Потом снова начинают разговаривать, неспешно роняя слова, перебирая ягоды и изредка улыбаясь ослепительно-счастливыми улыбками. Они говорят о каком-то Леше, о том, что у него нос картошкой и губа — заячья... Потом начинают обсуждать производственные дела и, поговорив немного о заводских новостях, снова возвращаются к Леше. Мне же почему-то делается грустно, я откровенно завидую этому Леше с заячьей губой и думаю, что уж, наверное, замечательный парень этот Леша, раз его любит девушка с длинными ресницами и нежным ртом, перепачканным черникой.
У меня затекла рука, и я с великой осторожностью пошевелился, чтобы высвободить ее, и совсем уже утвердился в новом положении, но все-таки щелкнул чуть слышно какой-то сучок.
— Что это? — пугливо спрашивает младшая и поворачивается в мою сторону.
— А что? — подруга ее перестает перебирать ягоды, прислушивается, но, ничего не услышав, произносит успокоенно: — Нет ничего... Показалось это тебе...
— Должно быть... — соглашается младшая, а сама все поглядывает в мою сторону.
Старшая отодвигает корзину с ягодами, откидывается назад и медленно оглядывает поляну.
— Хорошо-то как! — медленно говорит она. — Даже голова кружится. Села бы вот так и сидела всю ночь. Филина бы слушала... Ты знаешь, как филин кричит?
— Ну их! Я боюсь ночью, — смущенно откликается младшая.
— Эх ты... А еще стахановка. Артистка... Я еще девчонкой на Чертово озеро бегала...
— И не страшно? — с любопытством спрашивает младшая и снова оглядывается в мою сторону.
Но подруга не отвечает ей.

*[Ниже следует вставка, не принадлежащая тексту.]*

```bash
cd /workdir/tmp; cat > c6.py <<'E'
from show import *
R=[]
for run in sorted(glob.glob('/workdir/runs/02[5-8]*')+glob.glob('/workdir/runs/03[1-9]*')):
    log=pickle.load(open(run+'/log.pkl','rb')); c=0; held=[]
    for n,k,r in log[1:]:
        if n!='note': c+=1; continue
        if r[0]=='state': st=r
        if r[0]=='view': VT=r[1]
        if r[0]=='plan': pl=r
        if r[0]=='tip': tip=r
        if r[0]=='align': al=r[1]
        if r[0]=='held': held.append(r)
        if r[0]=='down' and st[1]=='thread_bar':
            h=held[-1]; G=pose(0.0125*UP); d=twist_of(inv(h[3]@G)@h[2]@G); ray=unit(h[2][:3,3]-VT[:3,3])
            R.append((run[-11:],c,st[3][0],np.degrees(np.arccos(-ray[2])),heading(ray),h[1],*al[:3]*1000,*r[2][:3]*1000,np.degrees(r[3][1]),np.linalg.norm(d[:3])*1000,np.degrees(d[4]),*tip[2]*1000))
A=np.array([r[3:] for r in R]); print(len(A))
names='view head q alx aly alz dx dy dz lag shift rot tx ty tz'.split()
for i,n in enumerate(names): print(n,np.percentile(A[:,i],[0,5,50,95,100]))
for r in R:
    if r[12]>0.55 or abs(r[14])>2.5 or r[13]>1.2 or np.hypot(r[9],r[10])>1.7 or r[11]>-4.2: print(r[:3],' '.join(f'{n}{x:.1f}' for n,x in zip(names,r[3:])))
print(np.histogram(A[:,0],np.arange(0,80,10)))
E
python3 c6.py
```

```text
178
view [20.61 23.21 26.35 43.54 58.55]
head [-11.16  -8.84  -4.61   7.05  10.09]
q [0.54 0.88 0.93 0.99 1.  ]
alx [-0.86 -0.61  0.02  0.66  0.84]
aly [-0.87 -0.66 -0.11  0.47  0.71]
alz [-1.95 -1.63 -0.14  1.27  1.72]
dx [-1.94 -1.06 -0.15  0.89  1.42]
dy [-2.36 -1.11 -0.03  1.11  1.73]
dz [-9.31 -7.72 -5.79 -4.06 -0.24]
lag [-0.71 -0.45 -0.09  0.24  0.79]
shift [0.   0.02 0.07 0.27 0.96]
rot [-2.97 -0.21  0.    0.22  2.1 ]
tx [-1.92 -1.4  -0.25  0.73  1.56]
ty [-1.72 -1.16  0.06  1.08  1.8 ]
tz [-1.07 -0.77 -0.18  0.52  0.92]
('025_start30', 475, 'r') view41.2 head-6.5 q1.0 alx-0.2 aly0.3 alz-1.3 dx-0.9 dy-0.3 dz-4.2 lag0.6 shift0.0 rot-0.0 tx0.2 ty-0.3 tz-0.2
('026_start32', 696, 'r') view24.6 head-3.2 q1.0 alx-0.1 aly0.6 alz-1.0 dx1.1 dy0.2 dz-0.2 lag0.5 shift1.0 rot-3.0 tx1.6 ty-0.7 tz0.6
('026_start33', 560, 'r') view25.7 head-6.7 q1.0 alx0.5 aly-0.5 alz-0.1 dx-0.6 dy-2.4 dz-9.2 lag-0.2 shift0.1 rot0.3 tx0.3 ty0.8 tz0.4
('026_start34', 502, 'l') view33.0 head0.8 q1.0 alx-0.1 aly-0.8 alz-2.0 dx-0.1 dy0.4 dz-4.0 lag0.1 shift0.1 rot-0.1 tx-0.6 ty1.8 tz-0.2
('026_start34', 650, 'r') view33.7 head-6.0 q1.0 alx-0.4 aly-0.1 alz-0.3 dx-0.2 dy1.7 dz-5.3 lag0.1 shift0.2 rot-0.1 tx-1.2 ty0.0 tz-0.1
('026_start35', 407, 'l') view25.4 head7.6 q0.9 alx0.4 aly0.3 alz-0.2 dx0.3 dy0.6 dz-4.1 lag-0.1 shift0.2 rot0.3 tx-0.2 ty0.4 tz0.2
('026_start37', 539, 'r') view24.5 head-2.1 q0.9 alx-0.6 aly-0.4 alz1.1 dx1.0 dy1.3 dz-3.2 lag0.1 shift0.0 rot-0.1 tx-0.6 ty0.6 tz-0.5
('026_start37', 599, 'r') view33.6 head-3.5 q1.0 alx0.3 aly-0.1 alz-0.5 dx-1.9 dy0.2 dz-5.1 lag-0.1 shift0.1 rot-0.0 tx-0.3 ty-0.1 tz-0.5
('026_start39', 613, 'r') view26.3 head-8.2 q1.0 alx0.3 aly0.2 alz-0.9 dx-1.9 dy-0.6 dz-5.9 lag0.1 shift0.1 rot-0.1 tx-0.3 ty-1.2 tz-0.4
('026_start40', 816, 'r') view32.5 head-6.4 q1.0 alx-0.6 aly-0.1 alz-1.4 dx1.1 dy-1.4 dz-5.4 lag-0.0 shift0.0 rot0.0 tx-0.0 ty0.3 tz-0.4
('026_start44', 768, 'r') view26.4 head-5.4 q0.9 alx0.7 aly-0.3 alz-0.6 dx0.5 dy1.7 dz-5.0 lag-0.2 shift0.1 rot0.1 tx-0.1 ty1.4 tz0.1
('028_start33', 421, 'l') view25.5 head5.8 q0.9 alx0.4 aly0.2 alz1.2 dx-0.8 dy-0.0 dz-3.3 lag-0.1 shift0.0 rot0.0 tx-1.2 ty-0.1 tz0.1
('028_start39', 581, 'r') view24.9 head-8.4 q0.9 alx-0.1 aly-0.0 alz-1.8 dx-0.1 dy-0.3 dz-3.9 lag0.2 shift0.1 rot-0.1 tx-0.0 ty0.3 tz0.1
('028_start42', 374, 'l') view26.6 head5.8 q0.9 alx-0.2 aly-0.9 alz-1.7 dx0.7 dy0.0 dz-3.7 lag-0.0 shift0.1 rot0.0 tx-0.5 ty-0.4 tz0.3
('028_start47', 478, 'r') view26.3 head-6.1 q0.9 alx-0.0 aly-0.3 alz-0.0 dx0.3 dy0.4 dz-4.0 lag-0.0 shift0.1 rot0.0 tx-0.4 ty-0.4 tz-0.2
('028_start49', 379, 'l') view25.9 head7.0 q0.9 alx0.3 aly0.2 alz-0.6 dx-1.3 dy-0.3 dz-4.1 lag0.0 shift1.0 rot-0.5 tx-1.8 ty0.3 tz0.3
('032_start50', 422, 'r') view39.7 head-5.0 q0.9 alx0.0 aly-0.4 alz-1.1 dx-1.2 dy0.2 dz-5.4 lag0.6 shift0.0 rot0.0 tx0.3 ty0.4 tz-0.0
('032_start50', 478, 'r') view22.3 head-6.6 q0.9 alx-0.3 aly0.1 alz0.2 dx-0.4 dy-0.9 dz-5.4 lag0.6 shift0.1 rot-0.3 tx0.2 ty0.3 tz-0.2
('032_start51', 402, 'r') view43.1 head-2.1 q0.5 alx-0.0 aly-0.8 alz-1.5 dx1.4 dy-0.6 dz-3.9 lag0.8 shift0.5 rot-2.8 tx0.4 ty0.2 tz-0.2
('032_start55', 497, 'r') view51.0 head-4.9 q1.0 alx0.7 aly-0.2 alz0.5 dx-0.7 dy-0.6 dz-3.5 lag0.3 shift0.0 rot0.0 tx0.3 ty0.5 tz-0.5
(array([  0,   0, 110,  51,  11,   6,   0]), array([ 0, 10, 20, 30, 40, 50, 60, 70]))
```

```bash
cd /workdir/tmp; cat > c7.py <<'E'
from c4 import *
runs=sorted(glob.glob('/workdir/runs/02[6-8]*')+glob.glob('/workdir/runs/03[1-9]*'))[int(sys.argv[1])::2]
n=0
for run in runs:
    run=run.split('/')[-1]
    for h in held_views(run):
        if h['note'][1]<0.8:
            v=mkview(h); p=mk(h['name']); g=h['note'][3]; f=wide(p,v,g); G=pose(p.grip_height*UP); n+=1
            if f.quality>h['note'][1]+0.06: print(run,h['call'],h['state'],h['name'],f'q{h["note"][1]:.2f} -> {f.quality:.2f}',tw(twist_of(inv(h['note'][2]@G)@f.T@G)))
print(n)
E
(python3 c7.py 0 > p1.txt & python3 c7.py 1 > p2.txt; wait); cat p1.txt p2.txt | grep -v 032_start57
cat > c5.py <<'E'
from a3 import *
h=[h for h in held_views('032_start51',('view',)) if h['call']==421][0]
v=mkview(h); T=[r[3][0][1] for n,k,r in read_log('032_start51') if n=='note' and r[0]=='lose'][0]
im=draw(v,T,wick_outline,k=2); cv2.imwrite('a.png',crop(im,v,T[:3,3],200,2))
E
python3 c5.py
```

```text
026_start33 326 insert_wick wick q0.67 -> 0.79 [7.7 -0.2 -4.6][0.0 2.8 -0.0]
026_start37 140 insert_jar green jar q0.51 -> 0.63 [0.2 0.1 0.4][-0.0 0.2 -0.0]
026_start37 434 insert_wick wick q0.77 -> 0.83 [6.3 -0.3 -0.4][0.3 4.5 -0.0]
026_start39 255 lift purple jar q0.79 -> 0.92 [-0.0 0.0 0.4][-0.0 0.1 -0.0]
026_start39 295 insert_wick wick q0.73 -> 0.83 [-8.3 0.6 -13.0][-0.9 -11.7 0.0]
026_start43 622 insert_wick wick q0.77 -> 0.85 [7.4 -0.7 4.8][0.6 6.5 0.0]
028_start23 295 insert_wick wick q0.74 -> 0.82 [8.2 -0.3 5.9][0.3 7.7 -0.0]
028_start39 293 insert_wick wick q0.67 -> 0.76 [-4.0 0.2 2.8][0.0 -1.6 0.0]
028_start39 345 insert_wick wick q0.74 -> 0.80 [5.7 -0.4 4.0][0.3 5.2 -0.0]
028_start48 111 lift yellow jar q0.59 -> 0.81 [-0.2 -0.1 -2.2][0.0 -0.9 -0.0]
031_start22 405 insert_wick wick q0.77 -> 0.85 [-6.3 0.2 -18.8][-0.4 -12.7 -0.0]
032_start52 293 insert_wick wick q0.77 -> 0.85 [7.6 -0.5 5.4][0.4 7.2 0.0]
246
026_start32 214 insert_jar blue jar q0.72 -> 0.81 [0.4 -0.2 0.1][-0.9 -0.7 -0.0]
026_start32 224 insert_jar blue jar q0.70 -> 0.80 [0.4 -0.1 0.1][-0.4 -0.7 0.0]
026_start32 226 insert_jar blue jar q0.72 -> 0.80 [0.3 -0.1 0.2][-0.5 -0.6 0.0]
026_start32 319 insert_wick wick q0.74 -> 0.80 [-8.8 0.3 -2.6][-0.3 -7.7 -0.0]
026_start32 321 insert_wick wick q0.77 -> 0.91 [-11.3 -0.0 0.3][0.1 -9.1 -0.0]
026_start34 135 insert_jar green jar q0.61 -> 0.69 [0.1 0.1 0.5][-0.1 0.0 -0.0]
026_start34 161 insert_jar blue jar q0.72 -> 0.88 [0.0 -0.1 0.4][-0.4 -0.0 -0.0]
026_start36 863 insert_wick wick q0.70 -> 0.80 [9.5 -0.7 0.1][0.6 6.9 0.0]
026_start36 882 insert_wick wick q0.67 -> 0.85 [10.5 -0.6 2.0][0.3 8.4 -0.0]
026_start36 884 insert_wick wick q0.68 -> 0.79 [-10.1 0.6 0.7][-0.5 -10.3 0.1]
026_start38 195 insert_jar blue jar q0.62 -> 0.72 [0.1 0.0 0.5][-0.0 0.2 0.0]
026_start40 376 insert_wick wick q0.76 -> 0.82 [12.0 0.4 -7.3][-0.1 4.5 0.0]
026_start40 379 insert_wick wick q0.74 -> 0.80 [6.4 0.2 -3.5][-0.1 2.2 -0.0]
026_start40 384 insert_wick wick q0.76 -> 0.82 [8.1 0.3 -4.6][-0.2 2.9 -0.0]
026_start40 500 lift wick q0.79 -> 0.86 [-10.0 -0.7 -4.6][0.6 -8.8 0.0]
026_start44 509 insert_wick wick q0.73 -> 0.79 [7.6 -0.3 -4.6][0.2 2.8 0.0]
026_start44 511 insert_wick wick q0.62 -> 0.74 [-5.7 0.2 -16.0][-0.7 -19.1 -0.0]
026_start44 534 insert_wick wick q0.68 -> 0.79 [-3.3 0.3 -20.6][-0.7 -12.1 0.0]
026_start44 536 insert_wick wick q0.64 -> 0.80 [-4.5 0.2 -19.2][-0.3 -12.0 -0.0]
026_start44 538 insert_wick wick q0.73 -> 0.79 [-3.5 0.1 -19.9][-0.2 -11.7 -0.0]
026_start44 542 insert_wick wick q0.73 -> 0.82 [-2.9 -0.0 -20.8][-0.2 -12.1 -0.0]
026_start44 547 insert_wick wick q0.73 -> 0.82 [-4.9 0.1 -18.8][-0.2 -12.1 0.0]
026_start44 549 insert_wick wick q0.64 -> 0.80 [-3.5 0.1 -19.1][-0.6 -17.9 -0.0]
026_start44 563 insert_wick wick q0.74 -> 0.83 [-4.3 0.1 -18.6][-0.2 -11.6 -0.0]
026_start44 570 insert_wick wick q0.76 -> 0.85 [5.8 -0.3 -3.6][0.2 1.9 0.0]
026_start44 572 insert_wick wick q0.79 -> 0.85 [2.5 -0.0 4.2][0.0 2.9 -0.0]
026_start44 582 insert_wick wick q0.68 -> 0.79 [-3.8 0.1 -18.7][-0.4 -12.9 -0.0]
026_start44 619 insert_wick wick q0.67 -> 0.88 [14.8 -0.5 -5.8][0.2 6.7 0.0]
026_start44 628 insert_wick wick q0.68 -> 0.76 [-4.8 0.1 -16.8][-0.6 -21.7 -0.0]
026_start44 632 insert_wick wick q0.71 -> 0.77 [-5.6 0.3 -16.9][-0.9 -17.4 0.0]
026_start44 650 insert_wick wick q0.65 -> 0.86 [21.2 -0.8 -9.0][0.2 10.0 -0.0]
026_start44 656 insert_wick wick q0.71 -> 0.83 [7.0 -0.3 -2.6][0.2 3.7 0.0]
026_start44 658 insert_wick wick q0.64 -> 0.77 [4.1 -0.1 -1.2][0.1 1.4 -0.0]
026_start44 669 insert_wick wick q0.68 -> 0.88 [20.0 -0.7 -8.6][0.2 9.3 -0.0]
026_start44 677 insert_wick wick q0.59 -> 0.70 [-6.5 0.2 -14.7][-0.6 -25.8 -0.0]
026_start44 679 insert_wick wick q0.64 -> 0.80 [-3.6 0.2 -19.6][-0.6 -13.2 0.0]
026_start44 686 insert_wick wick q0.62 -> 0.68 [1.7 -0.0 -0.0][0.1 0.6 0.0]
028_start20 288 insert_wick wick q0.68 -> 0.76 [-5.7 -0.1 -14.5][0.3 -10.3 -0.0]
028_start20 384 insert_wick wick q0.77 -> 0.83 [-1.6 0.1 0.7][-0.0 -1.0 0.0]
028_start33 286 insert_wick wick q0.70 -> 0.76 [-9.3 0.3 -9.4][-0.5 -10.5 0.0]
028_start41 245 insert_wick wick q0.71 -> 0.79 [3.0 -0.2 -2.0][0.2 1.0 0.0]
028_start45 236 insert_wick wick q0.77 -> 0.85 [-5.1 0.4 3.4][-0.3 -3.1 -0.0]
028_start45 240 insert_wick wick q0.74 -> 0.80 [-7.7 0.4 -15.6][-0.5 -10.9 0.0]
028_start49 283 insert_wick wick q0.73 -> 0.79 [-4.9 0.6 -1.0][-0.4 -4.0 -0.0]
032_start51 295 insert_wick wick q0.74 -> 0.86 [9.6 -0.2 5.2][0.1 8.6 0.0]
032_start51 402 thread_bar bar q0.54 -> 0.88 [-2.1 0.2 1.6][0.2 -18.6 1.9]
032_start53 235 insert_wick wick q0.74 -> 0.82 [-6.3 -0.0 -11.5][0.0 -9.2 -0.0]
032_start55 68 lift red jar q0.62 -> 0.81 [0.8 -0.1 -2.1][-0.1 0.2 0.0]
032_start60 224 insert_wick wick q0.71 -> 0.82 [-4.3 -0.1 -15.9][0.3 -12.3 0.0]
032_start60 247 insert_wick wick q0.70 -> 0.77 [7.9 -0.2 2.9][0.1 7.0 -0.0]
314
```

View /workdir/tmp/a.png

Она опускает голову, как бы вспоминая что-то далекое и забытое.
— А вот что... — начинает вдруг она, рассматривая сорванную ромашку. — Давай-ка споем... А?
— Что петь-то? — деловито спрашивает младшая и, прищурившись, оглядывает вершины сосен.
— Давай ту, знаешь, что третьего дня в клубе пели.
— Ту? — младшая, наморщив лоб, раздумывает секунду, потом светло улыбается и, охорашиваясь словно птица, говорит: — Ладно... Только ты, гляди, вовремя подхватывай.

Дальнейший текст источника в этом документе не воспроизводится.